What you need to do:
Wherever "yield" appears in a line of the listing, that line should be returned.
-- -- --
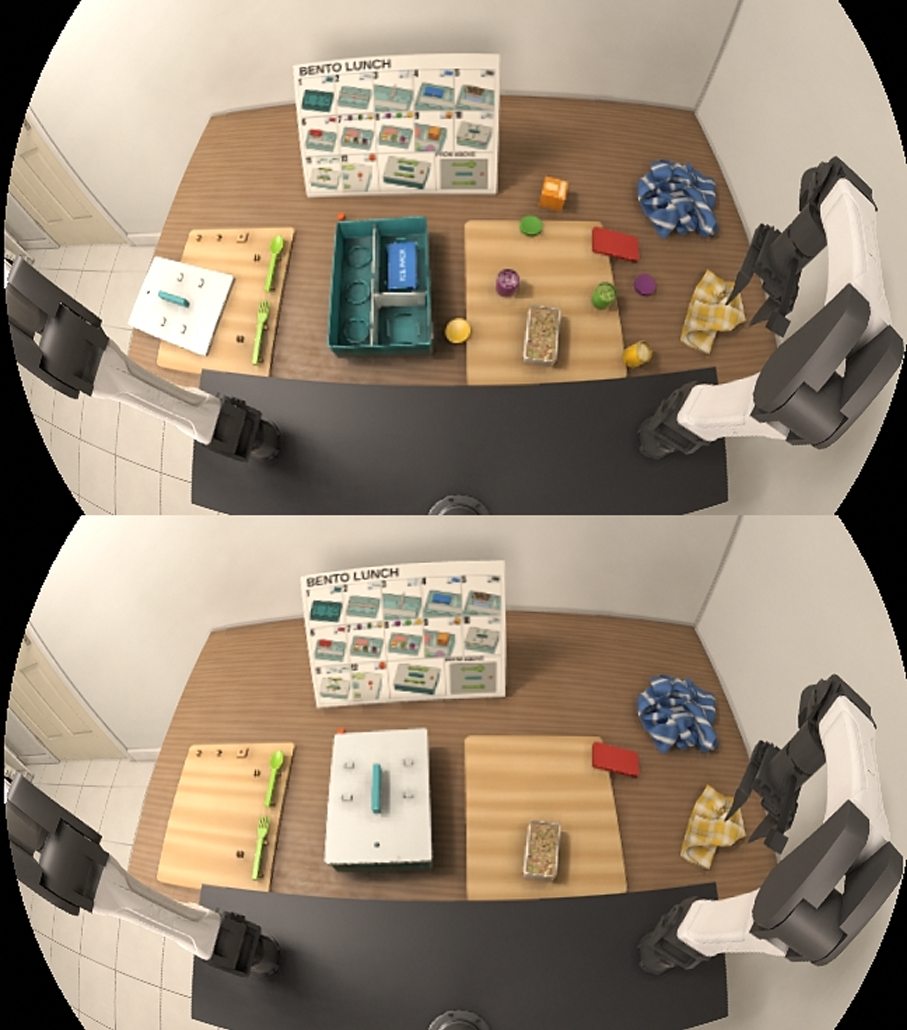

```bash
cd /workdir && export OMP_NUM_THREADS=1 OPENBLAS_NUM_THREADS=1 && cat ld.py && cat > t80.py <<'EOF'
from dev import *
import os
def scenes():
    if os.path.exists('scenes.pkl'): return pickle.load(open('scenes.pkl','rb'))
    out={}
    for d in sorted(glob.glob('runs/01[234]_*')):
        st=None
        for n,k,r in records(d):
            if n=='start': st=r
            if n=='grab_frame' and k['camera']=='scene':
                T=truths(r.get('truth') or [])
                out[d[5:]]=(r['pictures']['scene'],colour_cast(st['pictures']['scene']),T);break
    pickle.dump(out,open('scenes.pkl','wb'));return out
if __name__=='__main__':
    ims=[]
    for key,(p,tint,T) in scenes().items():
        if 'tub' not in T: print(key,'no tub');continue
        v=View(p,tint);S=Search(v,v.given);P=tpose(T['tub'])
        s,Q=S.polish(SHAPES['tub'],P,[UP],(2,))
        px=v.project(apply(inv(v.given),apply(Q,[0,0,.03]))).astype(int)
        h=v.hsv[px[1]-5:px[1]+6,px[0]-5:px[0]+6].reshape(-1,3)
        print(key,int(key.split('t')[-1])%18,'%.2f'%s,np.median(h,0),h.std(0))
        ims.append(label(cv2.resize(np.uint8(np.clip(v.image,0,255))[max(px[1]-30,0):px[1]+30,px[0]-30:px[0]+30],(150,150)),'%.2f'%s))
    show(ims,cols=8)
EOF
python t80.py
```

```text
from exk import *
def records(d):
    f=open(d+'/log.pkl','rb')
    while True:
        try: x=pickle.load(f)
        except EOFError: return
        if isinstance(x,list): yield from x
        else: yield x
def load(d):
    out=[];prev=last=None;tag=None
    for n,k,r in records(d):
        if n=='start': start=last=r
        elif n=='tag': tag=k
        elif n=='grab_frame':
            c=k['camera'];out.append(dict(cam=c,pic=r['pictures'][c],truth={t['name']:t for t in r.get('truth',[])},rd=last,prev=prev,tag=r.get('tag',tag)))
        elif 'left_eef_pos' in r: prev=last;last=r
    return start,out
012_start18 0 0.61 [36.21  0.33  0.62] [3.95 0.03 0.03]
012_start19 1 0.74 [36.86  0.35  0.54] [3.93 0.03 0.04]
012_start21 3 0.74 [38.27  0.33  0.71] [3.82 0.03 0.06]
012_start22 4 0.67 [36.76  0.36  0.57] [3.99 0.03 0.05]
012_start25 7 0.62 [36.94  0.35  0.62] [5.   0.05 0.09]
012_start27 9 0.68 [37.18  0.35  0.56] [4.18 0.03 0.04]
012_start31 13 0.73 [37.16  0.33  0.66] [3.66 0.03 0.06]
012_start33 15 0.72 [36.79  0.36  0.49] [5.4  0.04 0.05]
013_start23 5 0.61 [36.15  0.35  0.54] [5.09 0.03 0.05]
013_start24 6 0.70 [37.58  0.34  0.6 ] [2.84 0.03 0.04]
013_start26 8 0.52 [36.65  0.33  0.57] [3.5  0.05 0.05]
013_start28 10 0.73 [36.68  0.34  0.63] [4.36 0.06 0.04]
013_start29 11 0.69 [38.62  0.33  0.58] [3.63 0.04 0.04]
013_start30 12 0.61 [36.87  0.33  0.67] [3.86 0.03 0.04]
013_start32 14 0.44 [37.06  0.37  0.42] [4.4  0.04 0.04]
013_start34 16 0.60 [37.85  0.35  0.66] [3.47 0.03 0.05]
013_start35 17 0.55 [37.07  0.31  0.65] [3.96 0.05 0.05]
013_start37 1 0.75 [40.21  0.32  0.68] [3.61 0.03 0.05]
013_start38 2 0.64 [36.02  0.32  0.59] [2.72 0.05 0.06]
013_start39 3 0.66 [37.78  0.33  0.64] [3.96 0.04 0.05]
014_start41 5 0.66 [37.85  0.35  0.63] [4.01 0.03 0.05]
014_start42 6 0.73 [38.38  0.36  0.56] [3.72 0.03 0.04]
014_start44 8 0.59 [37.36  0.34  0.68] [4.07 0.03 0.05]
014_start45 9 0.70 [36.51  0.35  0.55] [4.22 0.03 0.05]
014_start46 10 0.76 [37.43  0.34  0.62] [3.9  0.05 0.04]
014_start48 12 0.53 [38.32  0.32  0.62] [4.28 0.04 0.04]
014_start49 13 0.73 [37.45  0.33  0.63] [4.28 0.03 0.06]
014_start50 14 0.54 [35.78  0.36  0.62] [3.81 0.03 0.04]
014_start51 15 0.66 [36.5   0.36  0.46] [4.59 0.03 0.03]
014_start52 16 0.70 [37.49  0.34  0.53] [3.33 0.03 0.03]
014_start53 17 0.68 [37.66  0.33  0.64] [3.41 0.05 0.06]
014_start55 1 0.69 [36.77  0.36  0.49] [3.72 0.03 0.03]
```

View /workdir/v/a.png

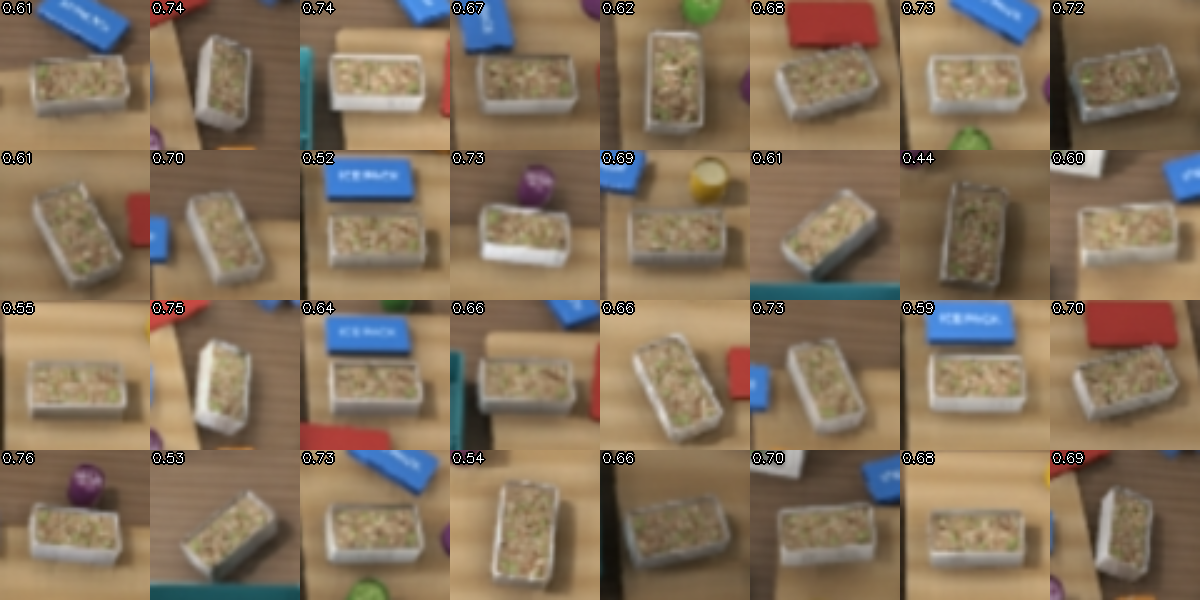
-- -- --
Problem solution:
        if isinstance(x,list): yield from x
        else: yield x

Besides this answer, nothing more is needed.